Principle of Thin Film Interference
- 1. The volatility of light
In the 1860s, American physicist Maxwell developed the electromagnetic theory, pointing out that light is a kind of electromagnetic wave, which made the wave theory develop to a quite perfect stage.
From the wave-particle duality of light, we know that light, like radio waves, X-rays, and X-rays, are all electromagnetic waves, but their frequencies are different. The relationship among the electromagnetic wave’s wavelength λ, frequency u and propagation velocity V is:V=λu
Since electromagnetic waves of various frequencies propagate at the same speed in a vacuum, electromagnetic waves of different frequencies have different wavelengths. High-frequency wavelengths are short, and low-frequency wavelengths are long. To facilitate comparison, radio waves, infrared rays, visible light, ultraviolet rays, X-rays, and gamma rays can be arranged into a spectrum according to their wavelengths (or frequencies). This spectrum is called the electromagnetic spectrum.
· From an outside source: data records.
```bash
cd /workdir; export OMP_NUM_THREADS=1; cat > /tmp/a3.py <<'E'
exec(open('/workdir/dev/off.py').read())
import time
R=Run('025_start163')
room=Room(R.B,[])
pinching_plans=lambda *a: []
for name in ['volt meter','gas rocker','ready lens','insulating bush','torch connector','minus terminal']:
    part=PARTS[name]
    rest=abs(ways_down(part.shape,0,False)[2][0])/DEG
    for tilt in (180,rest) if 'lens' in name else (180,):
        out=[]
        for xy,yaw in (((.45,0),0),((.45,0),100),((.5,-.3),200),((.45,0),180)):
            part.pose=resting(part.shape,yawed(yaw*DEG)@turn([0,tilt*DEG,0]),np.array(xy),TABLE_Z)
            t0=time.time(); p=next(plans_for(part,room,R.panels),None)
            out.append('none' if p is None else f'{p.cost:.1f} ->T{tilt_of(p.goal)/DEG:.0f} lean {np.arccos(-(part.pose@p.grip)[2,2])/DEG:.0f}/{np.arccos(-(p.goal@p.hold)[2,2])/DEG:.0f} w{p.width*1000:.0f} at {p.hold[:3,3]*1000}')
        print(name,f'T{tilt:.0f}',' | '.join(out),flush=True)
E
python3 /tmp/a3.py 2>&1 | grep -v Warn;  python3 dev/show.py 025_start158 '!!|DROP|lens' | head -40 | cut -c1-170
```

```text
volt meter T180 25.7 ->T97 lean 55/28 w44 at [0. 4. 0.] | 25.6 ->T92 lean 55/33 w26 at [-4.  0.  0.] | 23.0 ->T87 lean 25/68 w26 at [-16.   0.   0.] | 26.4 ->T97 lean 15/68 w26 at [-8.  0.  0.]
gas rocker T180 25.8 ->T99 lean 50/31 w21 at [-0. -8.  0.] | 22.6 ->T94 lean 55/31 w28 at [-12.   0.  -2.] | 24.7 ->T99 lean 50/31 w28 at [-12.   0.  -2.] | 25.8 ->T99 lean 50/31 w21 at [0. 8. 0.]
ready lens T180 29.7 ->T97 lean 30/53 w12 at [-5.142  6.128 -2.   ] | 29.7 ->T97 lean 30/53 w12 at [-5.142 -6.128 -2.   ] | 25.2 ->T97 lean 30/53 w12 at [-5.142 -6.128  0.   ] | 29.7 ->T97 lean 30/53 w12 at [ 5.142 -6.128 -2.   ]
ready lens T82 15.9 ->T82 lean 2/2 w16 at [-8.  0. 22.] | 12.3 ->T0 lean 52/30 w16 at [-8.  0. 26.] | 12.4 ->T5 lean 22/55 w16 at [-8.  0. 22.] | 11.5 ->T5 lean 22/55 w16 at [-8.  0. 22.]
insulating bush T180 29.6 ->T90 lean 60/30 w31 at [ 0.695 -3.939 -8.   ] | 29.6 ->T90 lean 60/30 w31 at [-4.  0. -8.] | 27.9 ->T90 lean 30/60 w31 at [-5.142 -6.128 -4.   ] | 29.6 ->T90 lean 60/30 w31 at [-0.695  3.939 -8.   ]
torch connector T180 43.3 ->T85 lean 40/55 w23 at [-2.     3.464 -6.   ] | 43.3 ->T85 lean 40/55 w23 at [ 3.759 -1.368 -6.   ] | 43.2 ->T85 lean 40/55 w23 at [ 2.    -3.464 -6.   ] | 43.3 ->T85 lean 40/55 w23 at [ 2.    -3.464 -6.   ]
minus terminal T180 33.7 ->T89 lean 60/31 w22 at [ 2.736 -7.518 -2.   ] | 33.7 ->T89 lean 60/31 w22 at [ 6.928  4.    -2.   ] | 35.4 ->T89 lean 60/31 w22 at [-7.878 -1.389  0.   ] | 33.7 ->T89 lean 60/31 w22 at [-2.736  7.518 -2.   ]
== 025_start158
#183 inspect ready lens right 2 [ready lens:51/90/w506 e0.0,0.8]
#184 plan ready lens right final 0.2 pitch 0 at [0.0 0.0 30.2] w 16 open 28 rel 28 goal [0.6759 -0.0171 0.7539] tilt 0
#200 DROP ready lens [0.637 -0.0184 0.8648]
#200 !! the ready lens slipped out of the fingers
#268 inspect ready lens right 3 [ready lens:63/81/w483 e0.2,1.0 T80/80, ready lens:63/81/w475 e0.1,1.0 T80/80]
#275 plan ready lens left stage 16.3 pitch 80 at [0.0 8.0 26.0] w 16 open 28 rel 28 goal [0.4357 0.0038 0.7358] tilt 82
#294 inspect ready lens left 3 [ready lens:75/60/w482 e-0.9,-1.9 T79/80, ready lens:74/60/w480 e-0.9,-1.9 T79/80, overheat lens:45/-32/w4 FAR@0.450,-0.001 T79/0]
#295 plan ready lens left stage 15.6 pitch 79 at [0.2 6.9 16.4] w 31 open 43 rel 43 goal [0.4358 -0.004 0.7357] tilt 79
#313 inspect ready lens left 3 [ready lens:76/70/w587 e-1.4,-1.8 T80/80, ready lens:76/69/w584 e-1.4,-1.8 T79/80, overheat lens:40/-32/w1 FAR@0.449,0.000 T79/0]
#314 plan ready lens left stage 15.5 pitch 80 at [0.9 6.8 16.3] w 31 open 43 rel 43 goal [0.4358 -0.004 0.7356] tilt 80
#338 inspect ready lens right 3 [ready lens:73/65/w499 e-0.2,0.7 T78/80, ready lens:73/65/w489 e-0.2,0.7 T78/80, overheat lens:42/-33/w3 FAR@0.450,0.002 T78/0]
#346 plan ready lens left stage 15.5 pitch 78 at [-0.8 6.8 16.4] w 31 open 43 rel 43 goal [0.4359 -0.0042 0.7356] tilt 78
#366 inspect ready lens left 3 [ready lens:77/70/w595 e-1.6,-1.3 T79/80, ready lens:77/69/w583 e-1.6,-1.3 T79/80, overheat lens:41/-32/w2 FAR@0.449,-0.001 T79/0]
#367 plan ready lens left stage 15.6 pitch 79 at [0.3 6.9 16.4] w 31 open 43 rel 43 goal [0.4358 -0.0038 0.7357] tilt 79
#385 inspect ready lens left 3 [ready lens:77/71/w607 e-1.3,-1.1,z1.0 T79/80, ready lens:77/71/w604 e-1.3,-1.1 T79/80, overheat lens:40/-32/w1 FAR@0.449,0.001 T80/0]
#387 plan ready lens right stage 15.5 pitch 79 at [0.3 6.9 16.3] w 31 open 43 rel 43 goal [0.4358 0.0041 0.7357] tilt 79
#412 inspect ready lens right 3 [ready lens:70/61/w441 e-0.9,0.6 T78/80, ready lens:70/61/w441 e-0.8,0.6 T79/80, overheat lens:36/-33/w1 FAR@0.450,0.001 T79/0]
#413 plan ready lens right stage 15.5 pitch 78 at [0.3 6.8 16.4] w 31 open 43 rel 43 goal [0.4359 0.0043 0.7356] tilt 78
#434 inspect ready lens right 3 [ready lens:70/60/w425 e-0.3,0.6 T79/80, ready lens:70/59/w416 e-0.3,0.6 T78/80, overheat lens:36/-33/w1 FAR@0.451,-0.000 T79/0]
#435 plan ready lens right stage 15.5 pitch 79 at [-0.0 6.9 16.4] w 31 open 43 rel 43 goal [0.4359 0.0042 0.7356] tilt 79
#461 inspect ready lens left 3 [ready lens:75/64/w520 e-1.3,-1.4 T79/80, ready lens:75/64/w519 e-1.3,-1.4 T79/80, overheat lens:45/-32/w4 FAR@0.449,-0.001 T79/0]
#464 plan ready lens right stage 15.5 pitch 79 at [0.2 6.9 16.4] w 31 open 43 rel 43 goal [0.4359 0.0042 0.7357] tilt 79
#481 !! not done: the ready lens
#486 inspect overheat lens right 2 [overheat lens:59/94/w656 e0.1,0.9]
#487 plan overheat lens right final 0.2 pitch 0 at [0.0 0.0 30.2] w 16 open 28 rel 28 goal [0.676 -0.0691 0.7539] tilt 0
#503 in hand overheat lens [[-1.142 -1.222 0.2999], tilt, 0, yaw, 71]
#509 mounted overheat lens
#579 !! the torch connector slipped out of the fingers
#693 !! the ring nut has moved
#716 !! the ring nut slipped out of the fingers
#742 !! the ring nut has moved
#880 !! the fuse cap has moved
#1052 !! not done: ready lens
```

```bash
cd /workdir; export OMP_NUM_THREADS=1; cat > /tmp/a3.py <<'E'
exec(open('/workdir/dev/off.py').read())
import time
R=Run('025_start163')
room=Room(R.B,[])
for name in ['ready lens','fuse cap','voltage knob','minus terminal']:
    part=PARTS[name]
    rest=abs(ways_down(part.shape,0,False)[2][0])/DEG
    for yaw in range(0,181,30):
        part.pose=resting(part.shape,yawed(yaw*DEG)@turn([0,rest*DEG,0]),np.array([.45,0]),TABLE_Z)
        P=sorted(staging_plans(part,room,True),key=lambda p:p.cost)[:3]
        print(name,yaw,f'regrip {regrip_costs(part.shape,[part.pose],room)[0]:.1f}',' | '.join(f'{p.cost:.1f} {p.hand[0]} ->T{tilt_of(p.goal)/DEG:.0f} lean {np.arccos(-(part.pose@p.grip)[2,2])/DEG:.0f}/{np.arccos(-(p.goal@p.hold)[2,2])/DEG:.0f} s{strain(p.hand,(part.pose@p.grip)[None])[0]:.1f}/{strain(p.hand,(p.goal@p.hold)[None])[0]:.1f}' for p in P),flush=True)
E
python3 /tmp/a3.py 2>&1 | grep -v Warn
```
In the electromagnetic spectrum, radio waves have the longest wavelengths, and radio waves are divided into long waves, medium waves, short waves, ultrashort waves, and microwaves due to different wavelengths. Followed by infrared light, visible light and ultraviolet light, these three parts are collectively called optical radiation. Among all electromagnetic waves, only visible light can be seen by the human eye. The wavelength of visible light is between 0.76 microns and 0.40 microns, which is only a small part of the electromagnetic spectrum. X-ray again. The electromagnetic wave with the shortest wavelength is the y-ray.
Since light is an electromagnetic wave, in the process of propagation, it should realize its characteristics-interference, diffraction, polarization and other phenomena.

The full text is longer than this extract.